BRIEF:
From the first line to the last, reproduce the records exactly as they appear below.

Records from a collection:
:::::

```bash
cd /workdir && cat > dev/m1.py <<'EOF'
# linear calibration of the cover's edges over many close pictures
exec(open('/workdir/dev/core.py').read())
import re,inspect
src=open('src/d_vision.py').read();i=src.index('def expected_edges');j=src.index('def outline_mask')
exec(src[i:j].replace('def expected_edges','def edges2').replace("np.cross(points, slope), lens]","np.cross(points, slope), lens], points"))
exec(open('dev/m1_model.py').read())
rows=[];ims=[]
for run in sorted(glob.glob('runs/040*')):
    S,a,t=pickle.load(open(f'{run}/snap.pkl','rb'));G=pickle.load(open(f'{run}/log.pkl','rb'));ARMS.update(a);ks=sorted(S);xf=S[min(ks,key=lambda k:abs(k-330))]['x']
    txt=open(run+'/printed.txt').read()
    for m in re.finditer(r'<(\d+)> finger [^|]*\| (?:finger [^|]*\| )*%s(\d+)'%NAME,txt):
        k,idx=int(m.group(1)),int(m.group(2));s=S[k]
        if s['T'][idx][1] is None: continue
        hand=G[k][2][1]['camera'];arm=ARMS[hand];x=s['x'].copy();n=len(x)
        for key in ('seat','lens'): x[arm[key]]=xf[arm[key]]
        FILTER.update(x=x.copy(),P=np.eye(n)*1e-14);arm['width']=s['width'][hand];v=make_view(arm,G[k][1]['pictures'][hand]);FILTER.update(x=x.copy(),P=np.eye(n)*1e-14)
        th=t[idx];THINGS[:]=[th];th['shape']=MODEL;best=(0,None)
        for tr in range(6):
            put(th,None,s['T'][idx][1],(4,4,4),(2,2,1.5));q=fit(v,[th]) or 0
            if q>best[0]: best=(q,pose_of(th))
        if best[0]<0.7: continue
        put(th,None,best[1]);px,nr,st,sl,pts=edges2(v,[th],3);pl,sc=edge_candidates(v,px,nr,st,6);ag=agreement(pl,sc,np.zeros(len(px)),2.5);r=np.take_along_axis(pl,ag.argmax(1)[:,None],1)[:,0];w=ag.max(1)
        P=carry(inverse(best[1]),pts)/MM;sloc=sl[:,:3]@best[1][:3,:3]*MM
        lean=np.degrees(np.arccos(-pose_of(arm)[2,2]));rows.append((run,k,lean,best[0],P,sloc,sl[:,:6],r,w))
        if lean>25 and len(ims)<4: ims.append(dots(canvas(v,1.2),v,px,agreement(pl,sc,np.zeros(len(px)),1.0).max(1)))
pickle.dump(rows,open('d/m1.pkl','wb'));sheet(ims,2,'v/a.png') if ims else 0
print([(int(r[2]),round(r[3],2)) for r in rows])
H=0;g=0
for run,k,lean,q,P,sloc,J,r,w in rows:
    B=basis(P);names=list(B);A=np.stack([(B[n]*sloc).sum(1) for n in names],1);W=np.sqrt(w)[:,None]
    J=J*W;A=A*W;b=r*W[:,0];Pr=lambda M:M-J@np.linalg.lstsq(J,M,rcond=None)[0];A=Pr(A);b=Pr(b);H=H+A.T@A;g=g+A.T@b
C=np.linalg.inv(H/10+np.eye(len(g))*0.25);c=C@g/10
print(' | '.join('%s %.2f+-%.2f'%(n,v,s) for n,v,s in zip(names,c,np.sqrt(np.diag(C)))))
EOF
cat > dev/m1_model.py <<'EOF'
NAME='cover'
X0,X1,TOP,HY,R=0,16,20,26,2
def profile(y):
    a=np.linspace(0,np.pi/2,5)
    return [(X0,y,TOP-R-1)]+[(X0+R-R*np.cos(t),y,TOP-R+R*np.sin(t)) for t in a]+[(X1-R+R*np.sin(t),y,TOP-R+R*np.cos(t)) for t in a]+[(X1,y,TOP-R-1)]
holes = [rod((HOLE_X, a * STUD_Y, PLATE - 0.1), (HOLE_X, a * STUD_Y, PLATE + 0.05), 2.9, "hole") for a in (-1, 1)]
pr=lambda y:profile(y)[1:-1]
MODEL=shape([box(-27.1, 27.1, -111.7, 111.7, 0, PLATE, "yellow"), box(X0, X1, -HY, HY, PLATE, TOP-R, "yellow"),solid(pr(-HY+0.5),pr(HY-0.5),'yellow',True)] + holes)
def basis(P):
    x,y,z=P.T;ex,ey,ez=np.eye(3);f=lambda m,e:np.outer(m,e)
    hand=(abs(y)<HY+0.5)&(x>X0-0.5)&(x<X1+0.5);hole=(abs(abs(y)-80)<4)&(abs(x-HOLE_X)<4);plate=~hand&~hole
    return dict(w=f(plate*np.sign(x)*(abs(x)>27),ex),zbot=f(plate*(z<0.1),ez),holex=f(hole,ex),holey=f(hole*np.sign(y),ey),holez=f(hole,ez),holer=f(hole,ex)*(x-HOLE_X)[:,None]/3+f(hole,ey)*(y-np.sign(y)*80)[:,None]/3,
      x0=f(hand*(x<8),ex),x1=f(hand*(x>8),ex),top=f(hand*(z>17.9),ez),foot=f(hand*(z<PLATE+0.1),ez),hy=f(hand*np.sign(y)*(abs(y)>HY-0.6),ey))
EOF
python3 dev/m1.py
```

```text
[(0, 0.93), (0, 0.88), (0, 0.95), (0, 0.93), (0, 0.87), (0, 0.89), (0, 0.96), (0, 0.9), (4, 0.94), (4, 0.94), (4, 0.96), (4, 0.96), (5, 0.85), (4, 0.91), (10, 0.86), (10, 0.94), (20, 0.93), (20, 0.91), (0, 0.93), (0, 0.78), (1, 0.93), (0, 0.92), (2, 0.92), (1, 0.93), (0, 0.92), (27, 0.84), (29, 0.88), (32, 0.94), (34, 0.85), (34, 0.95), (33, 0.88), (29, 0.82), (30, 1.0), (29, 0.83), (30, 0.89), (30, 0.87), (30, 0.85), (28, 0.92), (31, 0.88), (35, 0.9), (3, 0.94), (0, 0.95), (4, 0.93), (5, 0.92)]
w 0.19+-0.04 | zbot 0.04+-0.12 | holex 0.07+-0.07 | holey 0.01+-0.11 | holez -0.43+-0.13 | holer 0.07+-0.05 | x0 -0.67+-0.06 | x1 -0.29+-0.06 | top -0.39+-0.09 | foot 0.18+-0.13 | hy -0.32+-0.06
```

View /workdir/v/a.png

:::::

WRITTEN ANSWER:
```bash
cd /workdir && cat > dev/m1.py <<'EOF'
# linear calibration of the cover's edges over many close pictures
exec(open('/workdir/dev/core.py').read())
import re,inspect
src=open('src/d_vision.py').read();i=src.index('def expected_edges');j=src.index('def outline_mask')
exec(src[i:j].replace('def expected_edges','def edges2').replace("np.cross(points, slope), lens]","np.cross(points, slope), lens], points"))
exec(open('dev/m1_model.py').read())
rows=[];ims=[]
for run in sorted(glob.glob('runs/040*')):
    S,a,t=pickle.load(open(f'{run}/snap.pkl','rb'));G=pickle.load(open(f'{run}/log.pkl','rb'));ARMS.update(a);ks=sorted(S);xf=S[min(ks,key=lambda k:abs(k-330))]['x']
    txt=open(run+'/printed.txt').read()
    for m in re.finditer(r'<(\d+)> finger [^|]*\| (?:finger [^|]*\| )*%s(\d+)'%NAME,txt):
        k,idx=int(m.group(1)),int(m.group(2));s=S[k]
        if s['T'][idx][1] is None: continue
        hand=G[k][2][1]['camera'];arm=ARMS[hand];x=s['x'].copy();n=len(x)
        for key in ('seat','lens'): x[arm[key]]=xf[arm[key]]
        FILTER.update(x=x.copy(),P=np.eye(n)*1e-14);arm['width']=s['width'][hand];v=make_view(arm,G[k][1]['pictures'][hand]);FILTER.update(x=x.copy(),P=np.eye(n)*1e-14)
        th=t[idx];THINGS[:]=[th];th['shape']=MODEL;best=(0,None)
        for tr in range(6):
            put(th,None,s['T'][idx][1],(4,4,4),(2,2,1.5));q=fit(v,[th]) or 0
            if q>best[0]: best=(q,pose_of(th))
        if best[0]<0.7: continue
        put(th,None,best[1]);px,nr,st,sl,pts=edges2(v,[th],3);pl,sc=edge_candidates(v,px,nr,st,6);ag=agreement(pl,sc,np.zeros(len(px)),2.5);r=np.take_along_axis(pl,ag.argmax(1)[:,None],1)[:,0];w=ag.max(1)
        P=carry(inverse(best[1]),pts)/MM;sloc=sl[:,:3]@best[1][:3,:3]*MM
        lean=np.degrees(np.arccos(-pose_of(arm)[2,2]));rows.append((run,k,lean,best[0],P,sloc,sl[:,:6],r,w))
        if lean>25 and len(ims)<4: ims.append(dots(canvas(v,1.2),v,px,agreement(pl,sc,np.zeros(len(px)),1.0).max(1)))
pickle.dump(rows,open('d/m1.pkl','wb'));sheet(ims,2,'v/a.png') if ims else 0
print([(int(r[2]),round(r[3],2)) for r in rows])
H=0;g=0
for run,k,lean,q,P,sloc,J,r,w in rows:
    B=basis(P);names=list(B);A=np.stack([(B[n]*sloc).sum(1) for n in names],1);W=np.sqrt(w)[:,None]
    J=J*W;A=A*W;b=r*W[:,0];Pr=lambda M:M-J@np.linalg.lstsq(J,M,rcond=None)[0];A=Pr(A);b=Pr(b);H=H+A.T@A;g=g+A.T@b
C=np.linalg.inv(H/10+np.eye(len(g))*0.25);c=C@g/10
print(' | '.join('%s %.2f+-%.2f'%(n,v,s) for n,v,s in zip(names,c,np.sqrt(np.diag(C)))))
EOF
cat > dev/m1_model.py <<'EOF'
NAME='cover'
X0,X1,TOP,HY,R=0,16,20,26,2
def profile(y):
    a=np.linspace(0,np.pi/2,5)
    return [(X0,y,TOP-R-1)]+[(X0+R-R*np.cos(t),y,TOP-R+R*np.sin(t)) for t in a]+[(X1-R+R*np.sin(t),y,TOP-R+R*np.cos(t)) for t in a]+[(X1,y,TOP-R-1)]
holes = [rod((HOLE_X, a * STUD_Y, PLATE - 0.1), (HOLE_X, a * STUD_Y, PLATE + 0.05), 2.9, "hole") for a in (-1, 1)]
pr=lambda y:profile(y)[1:-1]
MODEL=shape([box(-27.1, 27.1, -111.7, 111.7, 0, PLATE, "yellow"), box(X0, X1, -HY, HY, PLATE, TOP-R, "yellow"),solid(pr(-HY+0.5),pr(HY-0.5),'yellow',True)] + holes)
def basis(P):
    x,y,z=P.T;ex,ey,ez=np.eye(3);f=lambda m,e:np.outer(m,e)
    hand=(abs(y)<HY+0.5)&(x>X0-0.5)&(x<X1+0.5);hole=(abs(abs(y)-80)<4)&(abs(x-HOLE_X)<4);plate=~hand&~hole
    return dict(w=f(plate*np.sign(x)*(abs(x)>27),ex),zbot=f(plate*(z<0.1),ez),holex=f(hole,ex),holey=f(hole*np.sign(y),ey),holez=f(hole,ez),holer=f(hole,ex)*(x-HOLE_X)[:,None]/3+f(hole,ey)*(y-np.sign(y)*80)[:,None]/3,
      x0=f(hand*(x<8),ex),x1=f(hand*(x>8),ex),top=f(hand*(z>17.9),ez),foot=f(hand*(z<PLATE+0.1),ez),hy=f(hand*np.sign(y)*(abs(y)>HY-0.6),ey))
EOF
python3 dev/m1.py
```

```text
[(0, 0.93), (0, 0.88), (0, 0.95), (0, 0.93), (0, 0.87), (0, 0.89), (0, 0.96), (0, 0.9), (4, 0.94), (4, 0.94), (4, 0.96), (4, 0.96), (5, 0.85), (4, 0.91), (10, 0.86), (10, 0.94), (20, 0.93), (20, 0.91), (0, 0.93), (0, 0.78), (1, 0.93), (0, 0.92), (2, 0.92), (1, 0.93), (0, 0.92), (27, 0.84), (29, 0.88), (32, 0.94), (34, 0.85), (34, 0.95), (33, 0.88), (29, 0.82), (30, 1.0), (29, 0.83), (30, 0.89), (30, 0.87), (30, 0.85), (28, 0.92), (31, 0.88), (35, 0.9), (3, 0.94), (0, 0.95), (4, 0.93), (5, 0.92)]
w 0.19+-0.04 | zbot 0.04+-0.12 | holex 0.07+-0.07 | holey 0.01+-0.11 | holez -0.43+-0.13 | holer 0.07+-0.05 | x0 -0.67+-0.06 | x1 -0.29+-0.06 | top -0.39+-0.09 | foot 0.18+-0.13 | hy -0.32+-0.06
```

View /workdir/v/a.png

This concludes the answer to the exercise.